African American History Resources

Special Collections and Archives houses several manuscript, archival and print collections that contain records and information relevant to the study of African American history. They are especially rich in material concerning 19th century African Americans, both in Maine and nationwide.

Antislavery Materials at Bowdoin College : A Finding Aid, edited by Angela M. Leonard and published by the College in 1992, will provide researchers with an outline of much of the material available to them.

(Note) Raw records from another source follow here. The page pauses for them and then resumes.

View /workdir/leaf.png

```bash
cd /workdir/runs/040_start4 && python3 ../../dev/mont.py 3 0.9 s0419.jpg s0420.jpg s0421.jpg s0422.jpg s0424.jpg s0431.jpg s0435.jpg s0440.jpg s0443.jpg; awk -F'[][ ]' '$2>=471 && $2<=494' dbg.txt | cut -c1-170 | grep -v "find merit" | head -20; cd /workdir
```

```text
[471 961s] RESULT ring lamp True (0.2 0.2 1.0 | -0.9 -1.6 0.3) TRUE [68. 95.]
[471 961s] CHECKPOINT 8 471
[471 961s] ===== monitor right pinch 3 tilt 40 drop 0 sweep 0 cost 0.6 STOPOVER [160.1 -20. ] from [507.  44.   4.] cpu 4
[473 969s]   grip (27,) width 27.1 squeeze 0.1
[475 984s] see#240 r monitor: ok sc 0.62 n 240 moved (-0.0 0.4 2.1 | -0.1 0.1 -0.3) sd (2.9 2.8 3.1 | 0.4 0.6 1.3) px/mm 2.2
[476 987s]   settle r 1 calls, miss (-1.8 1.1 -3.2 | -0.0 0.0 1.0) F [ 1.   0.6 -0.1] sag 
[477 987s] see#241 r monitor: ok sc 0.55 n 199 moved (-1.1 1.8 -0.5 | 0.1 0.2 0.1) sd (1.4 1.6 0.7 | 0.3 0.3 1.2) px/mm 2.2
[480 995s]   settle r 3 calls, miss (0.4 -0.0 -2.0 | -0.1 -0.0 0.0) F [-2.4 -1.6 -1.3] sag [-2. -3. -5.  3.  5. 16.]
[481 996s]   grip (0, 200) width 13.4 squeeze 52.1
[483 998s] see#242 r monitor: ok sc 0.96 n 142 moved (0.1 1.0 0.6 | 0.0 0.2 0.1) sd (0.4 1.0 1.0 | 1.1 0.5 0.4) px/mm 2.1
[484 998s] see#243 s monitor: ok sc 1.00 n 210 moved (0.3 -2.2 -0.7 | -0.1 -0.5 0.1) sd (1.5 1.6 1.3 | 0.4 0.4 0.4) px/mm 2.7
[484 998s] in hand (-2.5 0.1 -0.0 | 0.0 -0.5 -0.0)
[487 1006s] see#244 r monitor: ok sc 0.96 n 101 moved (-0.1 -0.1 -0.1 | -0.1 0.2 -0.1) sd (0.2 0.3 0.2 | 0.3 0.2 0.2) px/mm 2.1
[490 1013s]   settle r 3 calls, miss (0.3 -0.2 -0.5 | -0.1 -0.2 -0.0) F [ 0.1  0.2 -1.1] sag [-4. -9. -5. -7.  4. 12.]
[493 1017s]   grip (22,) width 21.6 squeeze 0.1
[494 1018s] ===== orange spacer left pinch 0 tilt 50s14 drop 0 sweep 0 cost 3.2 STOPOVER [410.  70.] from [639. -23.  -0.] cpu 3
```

This work is available through InterLibrary Loan.

This site describes those collections that contain extensive information; the collections that, although not directly concerning black America, do relate to its study; and small caches of material or individual items that could be of interest to researchers. (See the Civil War Resource Guide for related material.)

The list will be updated as new items are identified or acquired.


This guide is divided into:


African American Collections

Collections specifically assembled around African American subjects or individuals

  • African American Archives [M253]:
    This small (0.25 linear feet) collection, compiled in 1985, includes published articles, newspaper clippings, informational lists and other miscellaneous materials concerning slavery, abolitionism, and African American life, primarily in Maine and New England.

  • John Brown Russwurm Material:
    0.25 linear feet of material relating to Bowdoin's first African American graduate, founder of the first black newspaper, Freedom's Journal, and, later, governor of the Maryland Colony in Liberia. His commencement part, "The Condition and Prospects of Hayti [sic]" is part of the 1826 Class Records in the Archives.

Slavery and Anti-Slavery Material

Because of Bowdoin's connection to the Civil War and to the anti-slavery activities of some of its graduates and faculty, there is a small but important selection of works on slavery. Most, but not all, are from the abolitionist's perspective and most, but not all, deal with slavery in the United States.

  • Slavery Collection:
    This collection of books, pamphlets and broadsides relating to slavery, abolition and colonization is a valuable primary resource. It includes:
    • Monographs such as the three-volume Cabinet of Freedom.
    • Journals including The Non-Slaveholder.
    • Broadsides such as the "Slave's Dream."
    • Pamphlets by many notable abolitionist men and women, among them Angelina Grimke, Horace Mann, William Lloyd Garrison and Gerrit Smith.
    Consult the on-line catalog , and check with the staff for uncataloged items.

  • Stowe Collection:
    Harriet Beecher Stowe and her husband Calvin Ellis Stowe lived in Brunswick while writing Uncle Tom's Cabin; Calvin was then Bowdoin's Collins Professor of Natural and Revealed Religion. A collection of Stowe's works, including her anti-slavery novels, Uncle Tom's Cabin, or, Life Among the Lowly, of which we have an extensive selection, and several early editions of Dred : A Tale of the Great Dismal Swamp, is supplemented by a small (0.25 linear feet) collection of manuscripts related to both Harriet and Calvin Stowe.

  • Bound Newspapers:
    Many early northern newspapers, most from the 18th century, carried slave sale advertisements or notices; several, including the Columbian Centinel of Boston and Portland's Eastern Argus are to be found in Special Collections. Also available is the Maine abolitionist newspaper the Advocate of Freedom, later the Liberty Standard or Free Soil Republican, (1838-1849). It was edited for several years by Bowdoin Professor William Smyth and published in Hallowell and Augusta.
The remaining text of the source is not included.